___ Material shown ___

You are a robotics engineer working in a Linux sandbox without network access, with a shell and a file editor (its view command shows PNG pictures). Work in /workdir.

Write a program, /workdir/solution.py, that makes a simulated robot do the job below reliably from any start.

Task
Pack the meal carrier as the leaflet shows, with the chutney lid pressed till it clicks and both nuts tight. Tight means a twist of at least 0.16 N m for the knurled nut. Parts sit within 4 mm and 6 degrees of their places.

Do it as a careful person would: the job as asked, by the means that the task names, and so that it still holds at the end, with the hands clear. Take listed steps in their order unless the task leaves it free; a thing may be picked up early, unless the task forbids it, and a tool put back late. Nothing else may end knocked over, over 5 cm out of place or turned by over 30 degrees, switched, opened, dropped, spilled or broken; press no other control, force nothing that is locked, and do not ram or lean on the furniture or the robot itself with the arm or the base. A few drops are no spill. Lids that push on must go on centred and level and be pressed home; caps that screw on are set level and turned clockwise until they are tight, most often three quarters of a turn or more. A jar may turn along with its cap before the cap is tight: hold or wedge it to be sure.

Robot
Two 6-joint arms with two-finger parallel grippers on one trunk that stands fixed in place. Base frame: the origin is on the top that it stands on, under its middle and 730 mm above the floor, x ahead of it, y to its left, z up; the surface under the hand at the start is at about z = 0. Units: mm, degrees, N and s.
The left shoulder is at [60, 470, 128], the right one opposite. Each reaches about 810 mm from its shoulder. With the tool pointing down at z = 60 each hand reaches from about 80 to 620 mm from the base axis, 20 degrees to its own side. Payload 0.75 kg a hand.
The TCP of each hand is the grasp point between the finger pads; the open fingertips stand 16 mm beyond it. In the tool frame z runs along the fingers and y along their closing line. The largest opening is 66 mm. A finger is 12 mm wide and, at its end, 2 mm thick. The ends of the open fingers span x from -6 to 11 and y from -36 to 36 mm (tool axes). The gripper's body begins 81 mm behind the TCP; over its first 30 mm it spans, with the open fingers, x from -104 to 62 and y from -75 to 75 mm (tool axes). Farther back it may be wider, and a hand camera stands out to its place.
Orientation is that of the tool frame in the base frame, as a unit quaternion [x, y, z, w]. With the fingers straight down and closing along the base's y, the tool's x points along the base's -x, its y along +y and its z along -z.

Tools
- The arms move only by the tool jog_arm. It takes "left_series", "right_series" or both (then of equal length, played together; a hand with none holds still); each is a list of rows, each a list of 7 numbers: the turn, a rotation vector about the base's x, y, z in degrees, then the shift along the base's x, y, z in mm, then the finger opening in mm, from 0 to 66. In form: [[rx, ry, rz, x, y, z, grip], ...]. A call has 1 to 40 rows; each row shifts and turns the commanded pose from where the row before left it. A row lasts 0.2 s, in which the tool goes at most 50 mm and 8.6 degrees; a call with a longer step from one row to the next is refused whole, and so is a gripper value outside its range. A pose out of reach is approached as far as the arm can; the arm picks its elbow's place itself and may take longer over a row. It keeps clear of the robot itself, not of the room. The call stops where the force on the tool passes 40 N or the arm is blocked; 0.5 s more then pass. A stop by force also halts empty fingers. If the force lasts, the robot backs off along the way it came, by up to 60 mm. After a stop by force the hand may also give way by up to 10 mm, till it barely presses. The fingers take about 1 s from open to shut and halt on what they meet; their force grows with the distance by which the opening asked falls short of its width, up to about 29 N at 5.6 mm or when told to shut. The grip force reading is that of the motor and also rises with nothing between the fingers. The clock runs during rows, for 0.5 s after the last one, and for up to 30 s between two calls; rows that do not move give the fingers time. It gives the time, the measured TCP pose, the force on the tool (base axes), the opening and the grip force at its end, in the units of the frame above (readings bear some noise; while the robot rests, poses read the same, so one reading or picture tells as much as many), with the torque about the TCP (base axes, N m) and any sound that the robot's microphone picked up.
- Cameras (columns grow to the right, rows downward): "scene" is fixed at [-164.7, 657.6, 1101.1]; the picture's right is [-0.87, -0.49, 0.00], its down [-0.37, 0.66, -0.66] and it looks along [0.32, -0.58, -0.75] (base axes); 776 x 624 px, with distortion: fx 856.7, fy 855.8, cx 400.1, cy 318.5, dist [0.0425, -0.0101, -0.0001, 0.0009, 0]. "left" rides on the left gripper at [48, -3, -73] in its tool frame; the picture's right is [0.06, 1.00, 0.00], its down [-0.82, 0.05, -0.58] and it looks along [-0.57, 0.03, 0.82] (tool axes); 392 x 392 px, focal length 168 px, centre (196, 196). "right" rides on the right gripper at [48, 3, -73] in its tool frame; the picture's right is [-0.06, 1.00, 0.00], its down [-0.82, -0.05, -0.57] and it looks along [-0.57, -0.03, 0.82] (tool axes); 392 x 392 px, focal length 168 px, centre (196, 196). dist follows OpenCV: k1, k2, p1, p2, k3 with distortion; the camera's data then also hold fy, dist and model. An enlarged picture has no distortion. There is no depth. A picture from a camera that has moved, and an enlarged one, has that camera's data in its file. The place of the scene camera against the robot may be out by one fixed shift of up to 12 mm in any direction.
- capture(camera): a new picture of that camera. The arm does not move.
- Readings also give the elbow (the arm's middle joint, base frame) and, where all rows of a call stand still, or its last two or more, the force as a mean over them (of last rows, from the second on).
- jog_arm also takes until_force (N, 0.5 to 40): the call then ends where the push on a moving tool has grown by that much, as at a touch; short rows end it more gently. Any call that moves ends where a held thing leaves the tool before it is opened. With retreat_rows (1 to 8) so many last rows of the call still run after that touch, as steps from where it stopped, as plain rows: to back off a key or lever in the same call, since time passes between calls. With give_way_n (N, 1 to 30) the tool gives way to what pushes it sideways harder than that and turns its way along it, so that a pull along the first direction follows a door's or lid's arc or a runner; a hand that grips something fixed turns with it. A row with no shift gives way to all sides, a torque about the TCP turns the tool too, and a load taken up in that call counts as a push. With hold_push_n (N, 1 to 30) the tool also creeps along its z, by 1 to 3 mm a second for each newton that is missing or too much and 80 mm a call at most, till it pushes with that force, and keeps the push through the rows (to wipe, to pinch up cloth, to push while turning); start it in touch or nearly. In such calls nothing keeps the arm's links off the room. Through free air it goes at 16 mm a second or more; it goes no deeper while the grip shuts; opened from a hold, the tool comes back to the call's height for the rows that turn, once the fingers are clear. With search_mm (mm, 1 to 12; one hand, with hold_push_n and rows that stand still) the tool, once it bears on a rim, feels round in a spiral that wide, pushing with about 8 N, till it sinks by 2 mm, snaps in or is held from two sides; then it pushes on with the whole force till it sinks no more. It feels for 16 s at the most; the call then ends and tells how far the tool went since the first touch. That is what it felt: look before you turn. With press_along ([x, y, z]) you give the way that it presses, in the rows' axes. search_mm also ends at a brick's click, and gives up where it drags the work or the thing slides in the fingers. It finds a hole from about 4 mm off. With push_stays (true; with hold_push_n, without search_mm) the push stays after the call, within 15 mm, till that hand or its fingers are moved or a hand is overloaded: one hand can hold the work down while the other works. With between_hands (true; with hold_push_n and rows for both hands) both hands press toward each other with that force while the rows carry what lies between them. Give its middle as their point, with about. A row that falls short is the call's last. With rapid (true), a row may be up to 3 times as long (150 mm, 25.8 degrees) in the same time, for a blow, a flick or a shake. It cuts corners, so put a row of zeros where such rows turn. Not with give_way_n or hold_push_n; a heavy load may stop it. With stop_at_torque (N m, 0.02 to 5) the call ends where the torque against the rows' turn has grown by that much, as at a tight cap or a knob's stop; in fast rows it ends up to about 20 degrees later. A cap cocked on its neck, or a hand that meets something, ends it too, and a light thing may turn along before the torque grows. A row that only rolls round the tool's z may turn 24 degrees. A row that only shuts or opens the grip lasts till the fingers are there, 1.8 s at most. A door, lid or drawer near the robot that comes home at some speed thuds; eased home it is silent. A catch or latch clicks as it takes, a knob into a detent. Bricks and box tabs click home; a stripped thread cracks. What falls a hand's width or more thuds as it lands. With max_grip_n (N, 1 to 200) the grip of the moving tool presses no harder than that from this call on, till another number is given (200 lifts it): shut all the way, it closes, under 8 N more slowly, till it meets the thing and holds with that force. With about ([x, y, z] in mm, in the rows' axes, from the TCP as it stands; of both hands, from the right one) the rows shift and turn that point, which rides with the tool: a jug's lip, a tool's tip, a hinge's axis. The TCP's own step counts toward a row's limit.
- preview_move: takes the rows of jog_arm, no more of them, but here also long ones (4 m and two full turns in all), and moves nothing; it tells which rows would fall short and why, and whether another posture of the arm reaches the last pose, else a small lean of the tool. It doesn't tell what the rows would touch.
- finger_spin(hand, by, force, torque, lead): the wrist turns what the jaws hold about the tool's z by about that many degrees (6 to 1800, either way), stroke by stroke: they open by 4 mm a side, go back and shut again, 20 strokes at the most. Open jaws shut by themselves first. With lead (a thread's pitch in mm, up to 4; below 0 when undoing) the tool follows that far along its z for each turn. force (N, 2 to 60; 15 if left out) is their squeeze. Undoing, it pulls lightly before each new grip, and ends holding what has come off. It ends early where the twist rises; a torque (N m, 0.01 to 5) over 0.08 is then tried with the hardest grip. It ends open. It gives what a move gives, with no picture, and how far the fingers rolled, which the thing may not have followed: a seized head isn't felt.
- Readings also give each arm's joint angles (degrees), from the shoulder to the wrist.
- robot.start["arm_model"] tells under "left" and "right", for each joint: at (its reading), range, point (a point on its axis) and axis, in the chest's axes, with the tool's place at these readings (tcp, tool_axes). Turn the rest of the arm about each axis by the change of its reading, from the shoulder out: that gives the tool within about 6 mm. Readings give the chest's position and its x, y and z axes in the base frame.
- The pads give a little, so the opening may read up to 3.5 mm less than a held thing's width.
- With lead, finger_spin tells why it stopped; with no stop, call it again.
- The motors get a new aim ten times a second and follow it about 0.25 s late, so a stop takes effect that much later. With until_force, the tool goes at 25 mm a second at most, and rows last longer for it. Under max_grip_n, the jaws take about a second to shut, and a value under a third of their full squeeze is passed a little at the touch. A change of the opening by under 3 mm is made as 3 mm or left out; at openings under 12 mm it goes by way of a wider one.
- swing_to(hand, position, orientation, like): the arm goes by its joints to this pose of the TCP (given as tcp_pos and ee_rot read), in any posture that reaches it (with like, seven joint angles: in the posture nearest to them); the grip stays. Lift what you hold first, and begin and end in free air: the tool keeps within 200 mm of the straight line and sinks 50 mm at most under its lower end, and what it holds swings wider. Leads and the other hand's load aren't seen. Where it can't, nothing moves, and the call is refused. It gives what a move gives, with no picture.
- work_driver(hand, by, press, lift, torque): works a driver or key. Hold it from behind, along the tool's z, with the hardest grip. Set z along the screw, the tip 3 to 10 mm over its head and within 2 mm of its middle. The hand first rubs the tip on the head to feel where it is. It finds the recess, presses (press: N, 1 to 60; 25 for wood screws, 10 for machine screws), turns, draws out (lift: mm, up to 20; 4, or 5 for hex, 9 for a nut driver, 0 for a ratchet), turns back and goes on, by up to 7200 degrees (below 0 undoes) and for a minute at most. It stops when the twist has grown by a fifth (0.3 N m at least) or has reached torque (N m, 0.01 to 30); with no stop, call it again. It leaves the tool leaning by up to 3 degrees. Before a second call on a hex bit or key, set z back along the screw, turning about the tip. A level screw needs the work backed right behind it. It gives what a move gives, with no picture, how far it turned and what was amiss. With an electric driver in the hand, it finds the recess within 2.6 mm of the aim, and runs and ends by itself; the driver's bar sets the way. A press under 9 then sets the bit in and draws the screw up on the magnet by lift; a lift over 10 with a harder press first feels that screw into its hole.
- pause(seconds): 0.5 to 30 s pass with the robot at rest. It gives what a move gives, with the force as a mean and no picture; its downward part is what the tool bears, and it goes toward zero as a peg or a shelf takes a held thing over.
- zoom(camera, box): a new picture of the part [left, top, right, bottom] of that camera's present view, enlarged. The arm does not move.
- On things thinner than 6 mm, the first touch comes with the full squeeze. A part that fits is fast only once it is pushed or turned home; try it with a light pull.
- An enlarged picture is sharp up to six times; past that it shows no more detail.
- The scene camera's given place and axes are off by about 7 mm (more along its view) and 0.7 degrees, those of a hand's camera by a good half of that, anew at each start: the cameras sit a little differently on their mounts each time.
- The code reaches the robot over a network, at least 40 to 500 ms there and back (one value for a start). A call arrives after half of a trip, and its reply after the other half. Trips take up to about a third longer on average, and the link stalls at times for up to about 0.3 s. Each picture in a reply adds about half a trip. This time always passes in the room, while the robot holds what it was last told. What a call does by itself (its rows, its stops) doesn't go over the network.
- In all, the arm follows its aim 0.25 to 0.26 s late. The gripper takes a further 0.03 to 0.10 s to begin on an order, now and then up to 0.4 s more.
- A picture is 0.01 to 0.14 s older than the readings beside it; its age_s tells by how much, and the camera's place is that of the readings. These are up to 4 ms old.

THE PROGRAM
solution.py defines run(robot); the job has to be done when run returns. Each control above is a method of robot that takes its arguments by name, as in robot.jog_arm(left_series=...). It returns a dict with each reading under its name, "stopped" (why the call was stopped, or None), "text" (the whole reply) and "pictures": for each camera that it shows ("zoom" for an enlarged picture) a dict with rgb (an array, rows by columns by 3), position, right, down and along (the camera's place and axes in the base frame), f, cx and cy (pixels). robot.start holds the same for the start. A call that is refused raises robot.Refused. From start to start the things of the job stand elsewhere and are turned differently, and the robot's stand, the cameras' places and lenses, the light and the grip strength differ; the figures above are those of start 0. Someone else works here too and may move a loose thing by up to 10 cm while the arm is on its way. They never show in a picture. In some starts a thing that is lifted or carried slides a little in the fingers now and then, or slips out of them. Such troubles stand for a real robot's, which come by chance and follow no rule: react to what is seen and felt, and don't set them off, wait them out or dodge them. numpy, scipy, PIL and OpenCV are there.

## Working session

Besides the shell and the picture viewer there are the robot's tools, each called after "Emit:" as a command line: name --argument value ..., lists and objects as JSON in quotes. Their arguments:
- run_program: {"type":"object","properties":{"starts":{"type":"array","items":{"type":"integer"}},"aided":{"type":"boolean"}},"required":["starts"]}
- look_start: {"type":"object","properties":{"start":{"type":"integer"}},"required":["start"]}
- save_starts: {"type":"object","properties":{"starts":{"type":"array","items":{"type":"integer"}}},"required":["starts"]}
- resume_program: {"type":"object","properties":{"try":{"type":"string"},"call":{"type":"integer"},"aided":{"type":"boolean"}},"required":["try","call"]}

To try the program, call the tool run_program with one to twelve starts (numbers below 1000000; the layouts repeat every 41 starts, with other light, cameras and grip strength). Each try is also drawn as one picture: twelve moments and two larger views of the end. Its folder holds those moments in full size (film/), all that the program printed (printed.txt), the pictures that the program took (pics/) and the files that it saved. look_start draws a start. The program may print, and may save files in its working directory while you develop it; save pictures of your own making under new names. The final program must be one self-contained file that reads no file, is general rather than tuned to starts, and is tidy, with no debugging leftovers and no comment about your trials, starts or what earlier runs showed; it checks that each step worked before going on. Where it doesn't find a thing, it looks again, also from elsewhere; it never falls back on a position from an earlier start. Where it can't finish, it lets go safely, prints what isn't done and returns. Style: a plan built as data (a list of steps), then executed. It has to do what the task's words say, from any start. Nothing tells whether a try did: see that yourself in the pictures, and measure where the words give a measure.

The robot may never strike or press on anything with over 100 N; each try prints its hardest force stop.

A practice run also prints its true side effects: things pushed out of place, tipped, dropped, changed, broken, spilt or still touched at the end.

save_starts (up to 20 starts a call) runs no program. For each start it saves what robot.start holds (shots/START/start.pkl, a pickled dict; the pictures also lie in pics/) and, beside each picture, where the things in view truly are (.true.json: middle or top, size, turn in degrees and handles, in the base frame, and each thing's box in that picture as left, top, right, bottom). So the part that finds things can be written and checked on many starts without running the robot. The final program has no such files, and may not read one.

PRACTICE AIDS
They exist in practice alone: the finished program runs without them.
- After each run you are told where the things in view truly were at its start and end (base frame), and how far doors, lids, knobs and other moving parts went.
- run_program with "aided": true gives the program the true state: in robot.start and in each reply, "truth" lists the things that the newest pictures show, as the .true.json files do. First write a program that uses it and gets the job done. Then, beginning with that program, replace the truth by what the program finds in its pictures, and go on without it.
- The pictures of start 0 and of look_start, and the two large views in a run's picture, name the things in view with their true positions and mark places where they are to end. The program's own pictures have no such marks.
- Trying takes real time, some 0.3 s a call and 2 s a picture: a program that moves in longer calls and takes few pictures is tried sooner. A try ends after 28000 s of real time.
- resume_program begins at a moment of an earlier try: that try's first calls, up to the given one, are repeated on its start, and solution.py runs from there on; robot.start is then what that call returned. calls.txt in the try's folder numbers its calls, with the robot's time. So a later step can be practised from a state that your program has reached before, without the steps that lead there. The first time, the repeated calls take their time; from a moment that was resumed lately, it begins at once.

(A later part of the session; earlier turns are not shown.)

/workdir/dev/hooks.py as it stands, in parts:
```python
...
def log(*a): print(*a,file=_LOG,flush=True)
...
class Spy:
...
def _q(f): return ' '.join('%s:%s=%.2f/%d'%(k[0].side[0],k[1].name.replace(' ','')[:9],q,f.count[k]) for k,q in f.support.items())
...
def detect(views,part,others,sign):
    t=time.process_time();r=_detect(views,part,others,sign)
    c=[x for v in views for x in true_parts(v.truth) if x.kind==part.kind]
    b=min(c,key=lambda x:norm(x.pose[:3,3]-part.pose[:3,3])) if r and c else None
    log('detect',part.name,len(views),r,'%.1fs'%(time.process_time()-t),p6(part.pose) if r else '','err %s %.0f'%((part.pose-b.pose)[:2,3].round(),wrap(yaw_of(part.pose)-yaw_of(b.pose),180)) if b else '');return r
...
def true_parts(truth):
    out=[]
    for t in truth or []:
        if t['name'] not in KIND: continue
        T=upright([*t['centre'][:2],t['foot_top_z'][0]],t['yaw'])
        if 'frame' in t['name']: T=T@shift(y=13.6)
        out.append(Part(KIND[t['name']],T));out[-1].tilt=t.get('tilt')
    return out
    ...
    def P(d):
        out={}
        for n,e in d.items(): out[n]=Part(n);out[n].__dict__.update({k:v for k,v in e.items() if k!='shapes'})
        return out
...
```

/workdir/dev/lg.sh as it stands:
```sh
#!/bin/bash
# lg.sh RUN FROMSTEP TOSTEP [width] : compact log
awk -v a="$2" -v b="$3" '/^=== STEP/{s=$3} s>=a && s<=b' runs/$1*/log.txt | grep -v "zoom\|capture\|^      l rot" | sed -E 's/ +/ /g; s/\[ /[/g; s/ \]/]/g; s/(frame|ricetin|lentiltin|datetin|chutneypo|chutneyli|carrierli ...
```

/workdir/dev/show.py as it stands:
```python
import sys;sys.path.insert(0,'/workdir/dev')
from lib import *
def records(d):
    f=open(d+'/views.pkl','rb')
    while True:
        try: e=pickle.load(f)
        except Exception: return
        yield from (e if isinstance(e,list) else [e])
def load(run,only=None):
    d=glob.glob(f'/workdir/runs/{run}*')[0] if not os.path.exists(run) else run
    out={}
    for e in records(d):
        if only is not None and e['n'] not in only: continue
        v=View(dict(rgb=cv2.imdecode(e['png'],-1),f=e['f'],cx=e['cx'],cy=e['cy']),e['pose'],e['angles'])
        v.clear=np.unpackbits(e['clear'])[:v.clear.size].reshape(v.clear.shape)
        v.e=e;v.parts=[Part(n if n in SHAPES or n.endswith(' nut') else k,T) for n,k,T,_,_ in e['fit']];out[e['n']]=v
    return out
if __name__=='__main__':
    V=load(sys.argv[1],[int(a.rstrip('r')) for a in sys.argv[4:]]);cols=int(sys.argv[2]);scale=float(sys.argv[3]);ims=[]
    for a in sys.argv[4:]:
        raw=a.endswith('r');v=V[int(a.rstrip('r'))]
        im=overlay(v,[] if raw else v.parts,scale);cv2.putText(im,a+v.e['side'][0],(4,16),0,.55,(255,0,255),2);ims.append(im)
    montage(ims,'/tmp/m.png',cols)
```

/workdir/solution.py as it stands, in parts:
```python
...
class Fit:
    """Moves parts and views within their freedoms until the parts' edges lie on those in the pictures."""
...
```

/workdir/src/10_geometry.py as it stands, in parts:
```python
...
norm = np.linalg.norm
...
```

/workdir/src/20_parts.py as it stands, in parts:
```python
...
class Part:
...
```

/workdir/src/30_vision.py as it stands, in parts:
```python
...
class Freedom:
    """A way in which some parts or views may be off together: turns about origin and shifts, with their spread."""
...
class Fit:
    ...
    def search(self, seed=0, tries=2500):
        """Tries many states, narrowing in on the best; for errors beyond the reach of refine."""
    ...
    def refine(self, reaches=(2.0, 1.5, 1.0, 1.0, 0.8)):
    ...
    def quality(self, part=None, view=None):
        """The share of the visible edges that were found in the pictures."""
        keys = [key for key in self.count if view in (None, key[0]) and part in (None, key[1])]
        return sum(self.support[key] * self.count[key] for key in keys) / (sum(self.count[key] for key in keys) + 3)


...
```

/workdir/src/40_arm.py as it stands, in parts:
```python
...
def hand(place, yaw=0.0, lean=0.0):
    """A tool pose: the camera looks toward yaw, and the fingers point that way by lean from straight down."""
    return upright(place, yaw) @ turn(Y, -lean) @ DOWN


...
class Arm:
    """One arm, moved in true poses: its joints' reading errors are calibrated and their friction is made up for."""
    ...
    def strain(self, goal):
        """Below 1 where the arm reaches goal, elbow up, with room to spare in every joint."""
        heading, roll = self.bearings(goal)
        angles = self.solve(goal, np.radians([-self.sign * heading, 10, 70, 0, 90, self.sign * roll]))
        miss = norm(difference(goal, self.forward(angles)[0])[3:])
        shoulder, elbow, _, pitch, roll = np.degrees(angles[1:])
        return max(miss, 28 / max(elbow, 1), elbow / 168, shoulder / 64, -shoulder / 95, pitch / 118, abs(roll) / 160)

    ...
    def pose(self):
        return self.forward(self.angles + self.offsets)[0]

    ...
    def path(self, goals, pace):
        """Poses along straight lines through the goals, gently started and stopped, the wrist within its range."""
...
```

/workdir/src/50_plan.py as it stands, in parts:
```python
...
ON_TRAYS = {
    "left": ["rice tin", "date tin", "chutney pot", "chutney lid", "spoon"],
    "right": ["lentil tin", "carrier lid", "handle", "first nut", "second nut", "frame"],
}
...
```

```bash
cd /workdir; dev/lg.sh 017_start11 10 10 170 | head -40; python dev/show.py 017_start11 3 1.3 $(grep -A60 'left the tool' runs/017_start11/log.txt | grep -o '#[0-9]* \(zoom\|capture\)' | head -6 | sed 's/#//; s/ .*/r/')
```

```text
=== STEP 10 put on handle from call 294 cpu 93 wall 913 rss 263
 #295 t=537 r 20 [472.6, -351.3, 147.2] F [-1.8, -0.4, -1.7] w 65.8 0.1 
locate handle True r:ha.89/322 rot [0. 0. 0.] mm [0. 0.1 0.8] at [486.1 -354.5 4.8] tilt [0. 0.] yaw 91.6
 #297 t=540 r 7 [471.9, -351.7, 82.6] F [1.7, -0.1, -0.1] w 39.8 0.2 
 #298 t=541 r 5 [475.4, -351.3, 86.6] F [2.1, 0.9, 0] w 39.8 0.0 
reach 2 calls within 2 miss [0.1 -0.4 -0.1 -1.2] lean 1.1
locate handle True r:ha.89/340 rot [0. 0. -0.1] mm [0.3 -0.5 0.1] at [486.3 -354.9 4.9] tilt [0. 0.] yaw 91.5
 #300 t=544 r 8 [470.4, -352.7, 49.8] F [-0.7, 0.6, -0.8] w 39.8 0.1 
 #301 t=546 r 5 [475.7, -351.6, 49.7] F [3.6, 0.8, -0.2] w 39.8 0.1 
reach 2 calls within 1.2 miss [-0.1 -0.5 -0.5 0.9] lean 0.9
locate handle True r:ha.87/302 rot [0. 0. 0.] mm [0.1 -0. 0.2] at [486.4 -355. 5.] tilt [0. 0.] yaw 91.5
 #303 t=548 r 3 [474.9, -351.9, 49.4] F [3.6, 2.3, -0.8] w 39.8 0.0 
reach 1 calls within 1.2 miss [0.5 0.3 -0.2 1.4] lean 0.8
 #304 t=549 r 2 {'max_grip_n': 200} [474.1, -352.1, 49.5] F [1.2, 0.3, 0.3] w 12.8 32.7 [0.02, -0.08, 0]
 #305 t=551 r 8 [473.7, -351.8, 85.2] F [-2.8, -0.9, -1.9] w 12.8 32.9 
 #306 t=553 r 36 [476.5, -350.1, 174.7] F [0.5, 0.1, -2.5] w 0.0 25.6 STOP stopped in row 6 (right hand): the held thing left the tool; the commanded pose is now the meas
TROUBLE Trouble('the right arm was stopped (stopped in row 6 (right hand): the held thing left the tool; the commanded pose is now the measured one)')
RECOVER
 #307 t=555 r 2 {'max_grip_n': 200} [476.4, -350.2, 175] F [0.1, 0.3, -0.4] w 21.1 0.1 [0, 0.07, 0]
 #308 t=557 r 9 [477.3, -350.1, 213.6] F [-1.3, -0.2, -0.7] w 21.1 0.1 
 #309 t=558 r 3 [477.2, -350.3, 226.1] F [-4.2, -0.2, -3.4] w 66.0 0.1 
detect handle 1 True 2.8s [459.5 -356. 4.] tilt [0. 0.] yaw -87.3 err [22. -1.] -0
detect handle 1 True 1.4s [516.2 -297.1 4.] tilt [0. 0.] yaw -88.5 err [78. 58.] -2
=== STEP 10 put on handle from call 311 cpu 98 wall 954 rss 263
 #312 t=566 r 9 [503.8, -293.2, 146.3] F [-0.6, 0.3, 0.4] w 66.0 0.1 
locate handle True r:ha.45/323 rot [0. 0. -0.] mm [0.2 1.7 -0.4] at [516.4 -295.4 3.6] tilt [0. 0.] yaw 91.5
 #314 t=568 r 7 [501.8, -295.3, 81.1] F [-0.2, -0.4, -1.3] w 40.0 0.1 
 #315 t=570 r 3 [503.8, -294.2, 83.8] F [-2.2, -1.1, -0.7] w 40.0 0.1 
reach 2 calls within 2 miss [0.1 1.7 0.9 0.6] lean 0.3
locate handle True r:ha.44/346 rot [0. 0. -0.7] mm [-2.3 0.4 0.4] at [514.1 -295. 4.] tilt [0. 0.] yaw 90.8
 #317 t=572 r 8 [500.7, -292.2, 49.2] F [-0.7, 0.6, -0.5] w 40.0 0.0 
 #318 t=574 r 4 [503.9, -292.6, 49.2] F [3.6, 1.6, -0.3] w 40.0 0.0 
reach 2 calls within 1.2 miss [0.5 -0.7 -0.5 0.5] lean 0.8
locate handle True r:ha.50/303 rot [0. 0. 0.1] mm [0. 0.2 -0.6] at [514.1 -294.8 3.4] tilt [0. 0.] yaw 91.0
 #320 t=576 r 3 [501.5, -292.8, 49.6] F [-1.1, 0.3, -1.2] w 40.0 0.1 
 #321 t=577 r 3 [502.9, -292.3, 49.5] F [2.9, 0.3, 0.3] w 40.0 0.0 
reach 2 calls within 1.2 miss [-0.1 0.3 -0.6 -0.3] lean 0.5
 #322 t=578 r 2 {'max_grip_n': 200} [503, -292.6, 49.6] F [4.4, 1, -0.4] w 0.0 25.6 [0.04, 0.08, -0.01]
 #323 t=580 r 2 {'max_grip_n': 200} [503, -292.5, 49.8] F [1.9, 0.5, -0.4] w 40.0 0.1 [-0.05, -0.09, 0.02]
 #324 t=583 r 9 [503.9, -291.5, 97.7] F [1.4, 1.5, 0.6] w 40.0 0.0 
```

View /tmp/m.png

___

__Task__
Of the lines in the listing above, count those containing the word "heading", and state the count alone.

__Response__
2